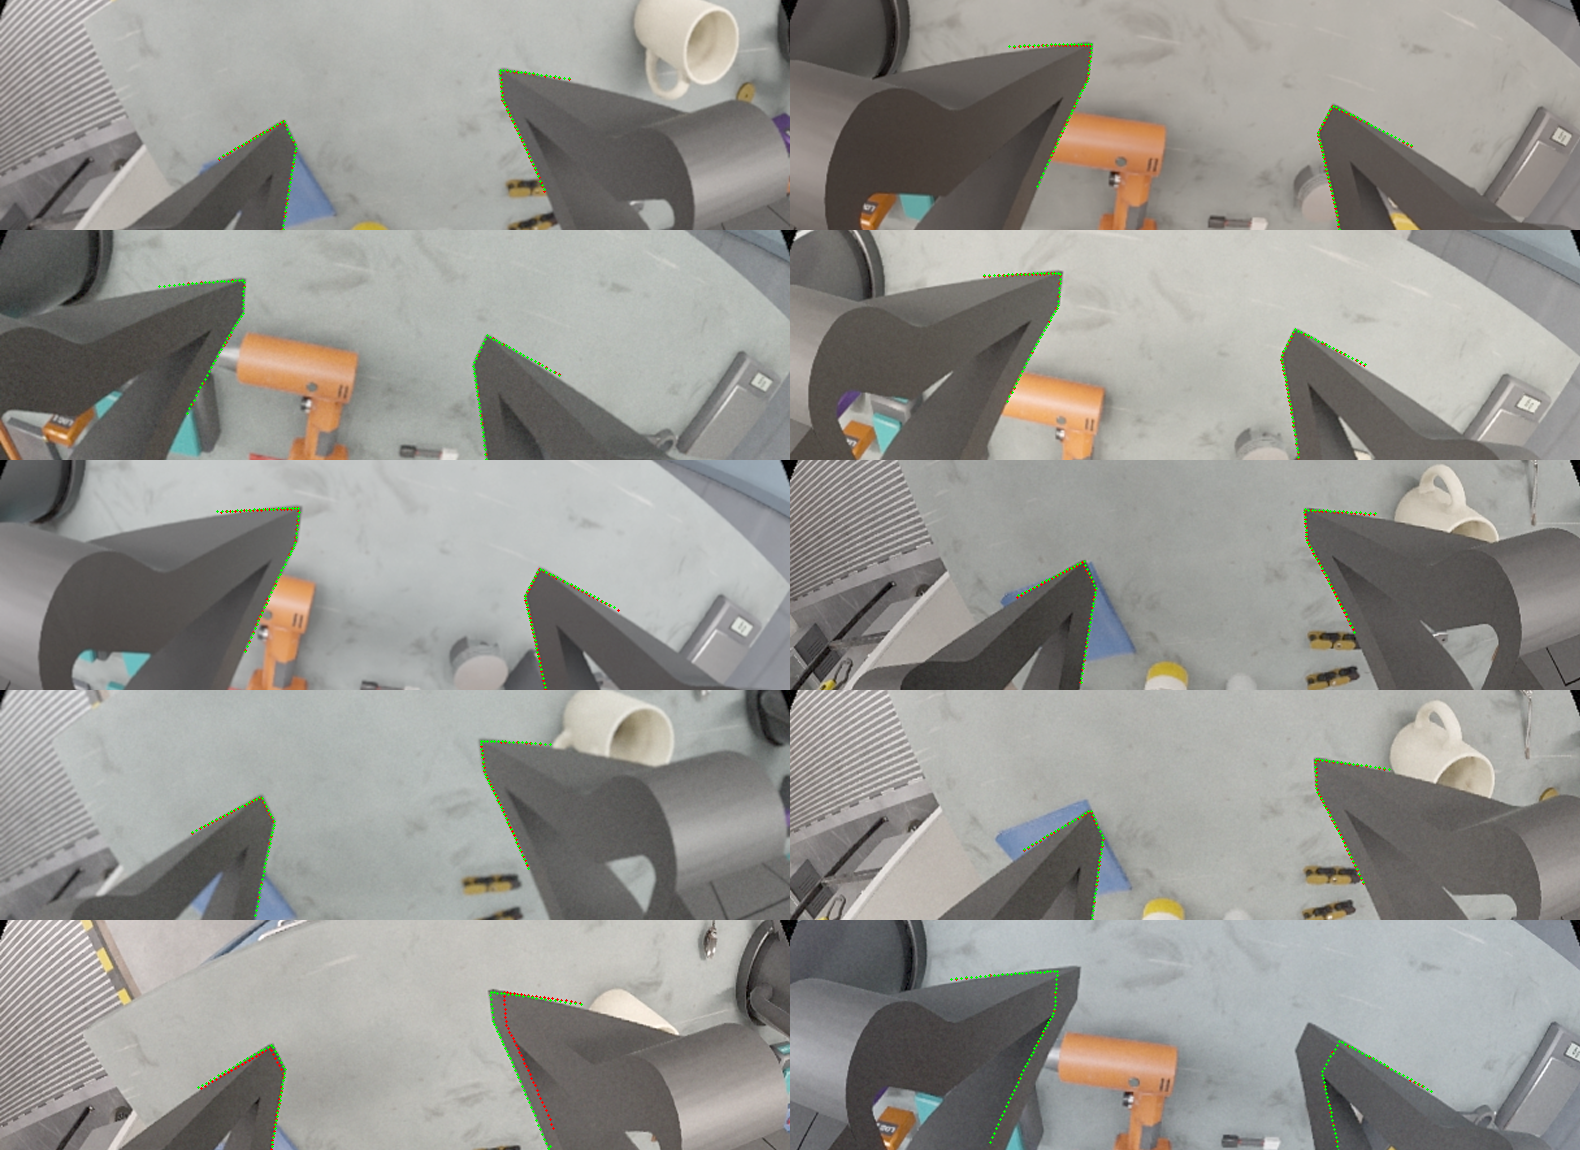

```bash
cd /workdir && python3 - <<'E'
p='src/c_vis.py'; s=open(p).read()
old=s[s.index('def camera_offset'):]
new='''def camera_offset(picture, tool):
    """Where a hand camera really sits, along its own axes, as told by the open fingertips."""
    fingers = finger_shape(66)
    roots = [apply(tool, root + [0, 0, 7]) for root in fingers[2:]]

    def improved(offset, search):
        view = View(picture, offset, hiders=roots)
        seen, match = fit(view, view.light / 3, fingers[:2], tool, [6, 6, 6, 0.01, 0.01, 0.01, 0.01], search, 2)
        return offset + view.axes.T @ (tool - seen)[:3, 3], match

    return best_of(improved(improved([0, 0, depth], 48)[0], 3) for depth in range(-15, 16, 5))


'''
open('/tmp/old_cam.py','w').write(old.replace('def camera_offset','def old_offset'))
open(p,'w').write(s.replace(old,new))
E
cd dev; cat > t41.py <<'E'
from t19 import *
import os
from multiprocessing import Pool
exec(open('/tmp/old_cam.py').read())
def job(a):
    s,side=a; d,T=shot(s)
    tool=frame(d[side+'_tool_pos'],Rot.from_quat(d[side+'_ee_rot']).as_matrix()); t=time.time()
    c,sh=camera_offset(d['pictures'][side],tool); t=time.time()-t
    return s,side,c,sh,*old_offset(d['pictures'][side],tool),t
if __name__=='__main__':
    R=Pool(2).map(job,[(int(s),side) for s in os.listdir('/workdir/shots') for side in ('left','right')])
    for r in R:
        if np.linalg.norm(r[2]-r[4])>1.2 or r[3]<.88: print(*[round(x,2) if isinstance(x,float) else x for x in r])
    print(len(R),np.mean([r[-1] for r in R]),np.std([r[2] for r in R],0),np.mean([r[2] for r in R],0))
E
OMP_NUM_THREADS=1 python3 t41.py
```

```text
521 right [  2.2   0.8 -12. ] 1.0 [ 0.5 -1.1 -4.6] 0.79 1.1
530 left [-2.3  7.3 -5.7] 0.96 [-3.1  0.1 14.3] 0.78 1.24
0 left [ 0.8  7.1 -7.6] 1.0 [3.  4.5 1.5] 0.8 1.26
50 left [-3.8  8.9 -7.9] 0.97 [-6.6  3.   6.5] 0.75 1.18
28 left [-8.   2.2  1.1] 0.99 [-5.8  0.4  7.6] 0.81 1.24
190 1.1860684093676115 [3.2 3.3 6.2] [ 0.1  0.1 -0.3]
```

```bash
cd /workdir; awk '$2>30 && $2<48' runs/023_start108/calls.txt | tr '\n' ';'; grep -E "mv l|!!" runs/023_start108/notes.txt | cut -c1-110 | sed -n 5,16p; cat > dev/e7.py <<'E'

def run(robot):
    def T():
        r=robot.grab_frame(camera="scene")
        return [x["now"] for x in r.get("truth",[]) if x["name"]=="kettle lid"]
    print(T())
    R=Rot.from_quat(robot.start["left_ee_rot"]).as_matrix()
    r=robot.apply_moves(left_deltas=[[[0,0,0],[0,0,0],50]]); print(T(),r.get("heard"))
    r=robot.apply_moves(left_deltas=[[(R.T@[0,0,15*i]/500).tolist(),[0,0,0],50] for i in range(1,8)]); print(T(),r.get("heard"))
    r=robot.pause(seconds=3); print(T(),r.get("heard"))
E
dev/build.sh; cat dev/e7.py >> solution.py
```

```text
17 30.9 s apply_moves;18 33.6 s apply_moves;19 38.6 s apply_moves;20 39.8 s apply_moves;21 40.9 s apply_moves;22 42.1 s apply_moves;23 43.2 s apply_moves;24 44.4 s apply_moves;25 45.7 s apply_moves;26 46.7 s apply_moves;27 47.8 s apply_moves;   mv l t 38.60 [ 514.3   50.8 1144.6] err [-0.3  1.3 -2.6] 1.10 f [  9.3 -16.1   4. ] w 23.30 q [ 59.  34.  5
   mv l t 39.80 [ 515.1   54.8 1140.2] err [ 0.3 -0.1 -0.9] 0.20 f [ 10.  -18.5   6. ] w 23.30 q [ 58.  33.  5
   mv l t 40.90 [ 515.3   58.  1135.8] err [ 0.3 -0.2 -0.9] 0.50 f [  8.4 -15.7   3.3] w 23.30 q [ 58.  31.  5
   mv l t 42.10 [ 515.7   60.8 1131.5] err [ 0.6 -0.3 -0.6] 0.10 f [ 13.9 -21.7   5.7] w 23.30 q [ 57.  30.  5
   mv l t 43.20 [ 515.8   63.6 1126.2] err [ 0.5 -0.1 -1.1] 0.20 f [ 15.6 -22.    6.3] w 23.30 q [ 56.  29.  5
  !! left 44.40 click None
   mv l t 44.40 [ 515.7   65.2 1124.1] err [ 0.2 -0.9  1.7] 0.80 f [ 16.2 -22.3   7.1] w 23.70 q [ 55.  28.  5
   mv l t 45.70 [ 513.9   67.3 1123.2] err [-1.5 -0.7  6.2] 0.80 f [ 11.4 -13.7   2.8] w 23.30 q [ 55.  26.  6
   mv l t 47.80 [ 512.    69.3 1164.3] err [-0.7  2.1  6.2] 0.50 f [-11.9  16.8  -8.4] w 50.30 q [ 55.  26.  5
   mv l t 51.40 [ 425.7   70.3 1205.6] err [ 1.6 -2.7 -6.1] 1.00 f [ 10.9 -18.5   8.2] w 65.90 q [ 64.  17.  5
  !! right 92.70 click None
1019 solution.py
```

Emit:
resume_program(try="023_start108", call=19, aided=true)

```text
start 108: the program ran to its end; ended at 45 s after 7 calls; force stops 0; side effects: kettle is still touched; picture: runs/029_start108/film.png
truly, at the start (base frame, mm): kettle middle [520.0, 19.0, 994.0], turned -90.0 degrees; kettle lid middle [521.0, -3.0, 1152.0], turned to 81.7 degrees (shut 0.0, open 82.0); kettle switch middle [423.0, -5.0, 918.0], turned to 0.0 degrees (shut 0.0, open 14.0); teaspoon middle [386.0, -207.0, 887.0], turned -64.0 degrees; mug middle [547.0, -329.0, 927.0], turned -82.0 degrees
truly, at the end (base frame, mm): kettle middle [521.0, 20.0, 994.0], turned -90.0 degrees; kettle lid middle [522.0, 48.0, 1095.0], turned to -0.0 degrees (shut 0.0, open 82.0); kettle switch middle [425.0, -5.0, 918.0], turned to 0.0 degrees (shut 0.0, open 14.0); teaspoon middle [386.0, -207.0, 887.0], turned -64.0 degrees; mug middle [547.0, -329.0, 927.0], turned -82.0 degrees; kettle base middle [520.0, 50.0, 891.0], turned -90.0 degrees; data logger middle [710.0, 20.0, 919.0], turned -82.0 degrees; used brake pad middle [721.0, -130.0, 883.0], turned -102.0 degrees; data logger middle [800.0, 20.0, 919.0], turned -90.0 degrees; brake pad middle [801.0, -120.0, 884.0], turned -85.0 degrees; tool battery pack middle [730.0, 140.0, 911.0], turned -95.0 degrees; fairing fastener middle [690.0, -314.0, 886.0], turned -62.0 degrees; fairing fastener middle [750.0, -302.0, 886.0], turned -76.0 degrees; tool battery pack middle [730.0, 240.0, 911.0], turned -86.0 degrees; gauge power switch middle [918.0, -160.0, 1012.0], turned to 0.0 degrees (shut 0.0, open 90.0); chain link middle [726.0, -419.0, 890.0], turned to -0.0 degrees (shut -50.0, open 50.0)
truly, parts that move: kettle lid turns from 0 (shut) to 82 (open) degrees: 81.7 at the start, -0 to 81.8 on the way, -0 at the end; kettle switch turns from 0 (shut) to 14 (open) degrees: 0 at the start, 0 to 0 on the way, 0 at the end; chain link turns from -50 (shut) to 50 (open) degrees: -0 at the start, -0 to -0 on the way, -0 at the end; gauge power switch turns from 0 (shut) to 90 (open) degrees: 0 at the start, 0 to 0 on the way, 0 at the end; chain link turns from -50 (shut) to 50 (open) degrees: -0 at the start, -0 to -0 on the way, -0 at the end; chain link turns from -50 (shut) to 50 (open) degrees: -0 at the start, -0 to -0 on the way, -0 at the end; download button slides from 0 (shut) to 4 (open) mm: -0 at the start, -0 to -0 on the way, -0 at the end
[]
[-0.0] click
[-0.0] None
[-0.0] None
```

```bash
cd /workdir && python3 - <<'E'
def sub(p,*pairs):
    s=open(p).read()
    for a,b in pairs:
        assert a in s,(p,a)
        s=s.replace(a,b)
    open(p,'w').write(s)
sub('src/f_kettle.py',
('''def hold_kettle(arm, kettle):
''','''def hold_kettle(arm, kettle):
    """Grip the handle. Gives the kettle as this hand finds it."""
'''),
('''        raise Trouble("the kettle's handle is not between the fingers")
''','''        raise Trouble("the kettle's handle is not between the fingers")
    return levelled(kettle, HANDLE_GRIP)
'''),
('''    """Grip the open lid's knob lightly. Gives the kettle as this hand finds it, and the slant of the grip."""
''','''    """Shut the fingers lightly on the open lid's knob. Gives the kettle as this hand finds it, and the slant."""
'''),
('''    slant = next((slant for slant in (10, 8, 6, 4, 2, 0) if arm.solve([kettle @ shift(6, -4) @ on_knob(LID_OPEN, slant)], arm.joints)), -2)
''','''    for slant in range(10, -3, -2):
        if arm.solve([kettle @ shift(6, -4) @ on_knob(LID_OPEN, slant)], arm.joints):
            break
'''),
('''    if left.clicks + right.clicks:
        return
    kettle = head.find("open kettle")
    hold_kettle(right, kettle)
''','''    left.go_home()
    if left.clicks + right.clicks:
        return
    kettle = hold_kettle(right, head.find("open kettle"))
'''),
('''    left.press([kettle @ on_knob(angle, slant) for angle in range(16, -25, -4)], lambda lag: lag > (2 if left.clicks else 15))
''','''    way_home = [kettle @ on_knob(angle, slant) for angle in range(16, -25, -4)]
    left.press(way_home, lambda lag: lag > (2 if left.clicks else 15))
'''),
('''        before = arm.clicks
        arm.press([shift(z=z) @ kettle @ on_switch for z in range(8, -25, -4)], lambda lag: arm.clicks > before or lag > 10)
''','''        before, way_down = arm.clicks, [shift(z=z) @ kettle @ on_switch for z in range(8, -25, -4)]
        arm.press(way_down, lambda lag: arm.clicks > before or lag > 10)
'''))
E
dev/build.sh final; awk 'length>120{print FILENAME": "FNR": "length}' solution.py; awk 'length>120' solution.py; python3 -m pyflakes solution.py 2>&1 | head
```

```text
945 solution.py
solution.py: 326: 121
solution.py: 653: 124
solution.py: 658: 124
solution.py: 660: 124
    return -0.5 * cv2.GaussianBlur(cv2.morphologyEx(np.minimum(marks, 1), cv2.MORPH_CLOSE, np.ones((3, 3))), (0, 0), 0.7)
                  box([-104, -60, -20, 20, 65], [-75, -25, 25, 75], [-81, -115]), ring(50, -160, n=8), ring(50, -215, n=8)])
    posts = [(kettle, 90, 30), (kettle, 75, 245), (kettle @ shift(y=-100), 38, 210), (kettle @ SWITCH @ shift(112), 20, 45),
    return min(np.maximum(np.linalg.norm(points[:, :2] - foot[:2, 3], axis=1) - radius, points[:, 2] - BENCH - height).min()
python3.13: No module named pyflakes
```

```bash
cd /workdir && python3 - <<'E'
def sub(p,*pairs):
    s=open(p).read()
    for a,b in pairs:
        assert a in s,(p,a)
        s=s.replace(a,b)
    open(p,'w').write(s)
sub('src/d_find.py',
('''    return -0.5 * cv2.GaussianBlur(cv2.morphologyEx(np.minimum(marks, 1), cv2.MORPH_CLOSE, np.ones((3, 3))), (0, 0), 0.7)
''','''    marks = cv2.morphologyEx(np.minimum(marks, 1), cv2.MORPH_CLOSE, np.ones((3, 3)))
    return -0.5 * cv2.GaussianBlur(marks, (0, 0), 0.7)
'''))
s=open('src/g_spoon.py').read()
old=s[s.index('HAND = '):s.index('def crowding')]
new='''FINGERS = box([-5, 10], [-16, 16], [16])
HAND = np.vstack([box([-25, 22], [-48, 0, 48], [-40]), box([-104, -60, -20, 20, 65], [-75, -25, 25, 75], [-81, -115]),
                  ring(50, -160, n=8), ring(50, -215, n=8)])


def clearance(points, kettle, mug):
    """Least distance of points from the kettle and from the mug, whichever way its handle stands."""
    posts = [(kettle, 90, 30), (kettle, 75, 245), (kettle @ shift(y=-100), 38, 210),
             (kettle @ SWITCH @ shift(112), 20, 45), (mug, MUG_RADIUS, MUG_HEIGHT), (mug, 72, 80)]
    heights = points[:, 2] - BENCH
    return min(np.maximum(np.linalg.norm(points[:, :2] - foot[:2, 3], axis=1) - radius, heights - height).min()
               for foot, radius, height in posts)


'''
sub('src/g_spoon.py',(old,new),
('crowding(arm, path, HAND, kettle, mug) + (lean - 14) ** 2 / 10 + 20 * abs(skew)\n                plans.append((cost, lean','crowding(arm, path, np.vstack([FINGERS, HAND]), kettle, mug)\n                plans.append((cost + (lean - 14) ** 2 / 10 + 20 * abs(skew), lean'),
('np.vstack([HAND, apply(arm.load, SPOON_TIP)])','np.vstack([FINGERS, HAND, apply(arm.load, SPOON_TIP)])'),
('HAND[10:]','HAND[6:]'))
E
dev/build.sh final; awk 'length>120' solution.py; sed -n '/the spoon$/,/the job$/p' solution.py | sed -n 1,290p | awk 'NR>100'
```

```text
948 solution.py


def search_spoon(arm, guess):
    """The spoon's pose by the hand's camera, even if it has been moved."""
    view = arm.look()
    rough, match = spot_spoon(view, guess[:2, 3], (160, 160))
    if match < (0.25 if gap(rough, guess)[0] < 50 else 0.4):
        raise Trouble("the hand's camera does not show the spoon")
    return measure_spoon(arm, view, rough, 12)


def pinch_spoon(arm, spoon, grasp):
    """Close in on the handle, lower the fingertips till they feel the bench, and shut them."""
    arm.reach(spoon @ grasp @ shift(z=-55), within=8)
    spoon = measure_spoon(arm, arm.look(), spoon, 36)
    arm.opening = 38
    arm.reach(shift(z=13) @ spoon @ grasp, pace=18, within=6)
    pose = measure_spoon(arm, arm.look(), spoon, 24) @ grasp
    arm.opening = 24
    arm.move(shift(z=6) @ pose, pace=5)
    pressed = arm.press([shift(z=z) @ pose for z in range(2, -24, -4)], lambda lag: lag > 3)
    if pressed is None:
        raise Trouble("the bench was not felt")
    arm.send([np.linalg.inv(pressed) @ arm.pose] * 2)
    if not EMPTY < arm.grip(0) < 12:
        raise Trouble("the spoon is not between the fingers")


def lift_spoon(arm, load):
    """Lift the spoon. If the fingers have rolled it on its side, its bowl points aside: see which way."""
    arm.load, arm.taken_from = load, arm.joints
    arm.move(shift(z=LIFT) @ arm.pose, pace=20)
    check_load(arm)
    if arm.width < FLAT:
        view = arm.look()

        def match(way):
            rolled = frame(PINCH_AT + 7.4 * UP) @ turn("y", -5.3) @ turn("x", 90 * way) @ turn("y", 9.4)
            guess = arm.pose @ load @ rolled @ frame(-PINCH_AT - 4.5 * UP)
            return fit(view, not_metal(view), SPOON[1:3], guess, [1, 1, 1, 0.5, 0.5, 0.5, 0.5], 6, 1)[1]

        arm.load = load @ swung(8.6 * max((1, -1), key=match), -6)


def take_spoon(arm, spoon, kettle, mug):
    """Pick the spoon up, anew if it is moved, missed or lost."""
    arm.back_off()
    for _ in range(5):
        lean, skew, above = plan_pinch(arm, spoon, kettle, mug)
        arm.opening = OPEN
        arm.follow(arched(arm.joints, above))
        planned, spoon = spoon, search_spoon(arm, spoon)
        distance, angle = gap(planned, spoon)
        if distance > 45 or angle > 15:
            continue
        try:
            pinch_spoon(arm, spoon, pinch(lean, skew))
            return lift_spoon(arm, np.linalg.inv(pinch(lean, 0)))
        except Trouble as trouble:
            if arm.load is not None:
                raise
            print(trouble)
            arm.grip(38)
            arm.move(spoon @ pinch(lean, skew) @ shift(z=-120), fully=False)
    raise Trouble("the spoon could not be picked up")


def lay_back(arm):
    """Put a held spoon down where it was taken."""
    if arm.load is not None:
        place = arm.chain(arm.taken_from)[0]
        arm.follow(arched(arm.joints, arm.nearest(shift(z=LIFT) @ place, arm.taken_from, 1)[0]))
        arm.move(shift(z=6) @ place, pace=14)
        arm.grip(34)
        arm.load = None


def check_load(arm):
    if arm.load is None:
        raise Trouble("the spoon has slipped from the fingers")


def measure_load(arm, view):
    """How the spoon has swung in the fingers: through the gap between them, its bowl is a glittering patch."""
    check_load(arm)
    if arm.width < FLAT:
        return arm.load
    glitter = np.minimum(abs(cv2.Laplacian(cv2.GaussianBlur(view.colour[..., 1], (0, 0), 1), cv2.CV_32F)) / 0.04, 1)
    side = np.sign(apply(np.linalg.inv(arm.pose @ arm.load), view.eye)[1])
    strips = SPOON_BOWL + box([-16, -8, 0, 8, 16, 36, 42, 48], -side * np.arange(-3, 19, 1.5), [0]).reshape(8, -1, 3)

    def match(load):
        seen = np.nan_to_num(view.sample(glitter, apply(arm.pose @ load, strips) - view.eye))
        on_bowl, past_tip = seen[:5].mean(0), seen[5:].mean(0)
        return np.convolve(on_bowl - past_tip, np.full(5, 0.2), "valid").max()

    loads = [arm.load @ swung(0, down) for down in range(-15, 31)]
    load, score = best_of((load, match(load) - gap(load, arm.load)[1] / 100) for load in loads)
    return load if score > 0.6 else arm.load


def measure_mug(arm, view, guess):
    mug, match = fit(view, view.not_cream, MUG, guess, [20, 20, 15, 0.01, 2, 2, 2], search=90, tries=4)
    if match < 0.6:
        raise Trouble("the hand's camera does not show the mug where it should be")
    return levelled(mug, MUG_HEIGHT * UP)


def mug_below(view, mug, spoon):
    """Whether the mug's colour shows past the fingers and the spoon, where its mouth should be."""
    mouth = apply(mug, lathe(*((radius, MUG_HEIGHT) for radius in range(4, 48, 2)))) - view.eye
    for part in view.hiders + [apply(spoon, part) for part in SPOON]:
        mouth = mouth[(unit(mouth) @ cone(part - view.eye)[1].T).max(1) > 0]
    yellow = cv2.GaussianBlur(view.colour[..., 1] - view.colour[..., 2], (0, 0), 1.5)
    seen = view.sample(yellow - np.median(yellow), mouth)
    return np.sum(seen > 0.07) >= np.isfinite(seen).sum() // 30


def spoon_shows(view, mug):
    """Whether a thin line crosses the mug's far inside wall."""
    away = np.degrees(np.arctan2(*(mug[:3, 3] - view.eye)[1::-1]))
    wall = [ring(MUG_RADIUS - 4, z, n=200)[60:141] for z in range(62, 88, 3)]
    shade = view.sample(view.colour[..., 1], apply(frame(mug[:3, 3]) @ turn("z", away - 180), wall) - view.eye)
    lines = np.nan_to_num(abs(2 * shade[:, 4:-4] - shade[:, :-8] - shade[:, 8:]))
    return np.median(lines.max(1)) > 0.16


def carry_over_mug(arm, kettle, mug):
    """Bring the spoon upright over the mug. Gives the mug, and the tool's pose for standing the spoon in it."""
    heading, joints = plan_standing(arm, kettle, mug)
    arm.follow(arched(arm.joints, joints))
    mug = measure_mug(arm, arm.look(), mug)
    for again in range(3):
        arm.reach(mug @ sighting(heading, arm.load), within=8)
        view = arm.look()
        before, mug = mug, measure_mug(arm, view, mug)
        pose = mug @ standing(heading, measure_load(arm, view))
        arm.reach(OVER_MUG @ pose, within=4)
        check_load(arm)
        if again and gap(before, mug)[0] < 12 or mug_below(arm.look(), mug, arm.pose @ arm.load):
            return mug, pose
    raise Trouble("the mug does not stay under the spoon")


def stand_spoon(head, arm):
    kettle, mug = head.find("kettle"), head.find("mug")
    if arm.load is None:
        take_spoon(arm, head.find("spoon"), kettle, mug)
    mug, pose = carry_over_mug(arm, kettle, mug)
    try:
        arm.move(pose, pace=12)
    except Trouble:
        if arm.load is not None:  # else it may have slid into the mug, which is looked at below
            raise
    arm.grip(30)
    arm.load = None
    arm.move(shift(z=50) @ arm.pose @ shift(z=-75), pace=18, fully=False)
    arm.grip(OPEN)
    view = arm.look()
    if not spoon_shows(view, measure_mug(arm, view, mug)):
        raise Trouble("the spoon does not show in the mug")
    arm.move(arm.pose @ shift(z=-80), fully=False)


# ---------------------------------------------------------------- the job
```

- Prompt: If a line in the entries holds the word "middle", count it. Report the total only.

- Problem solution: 2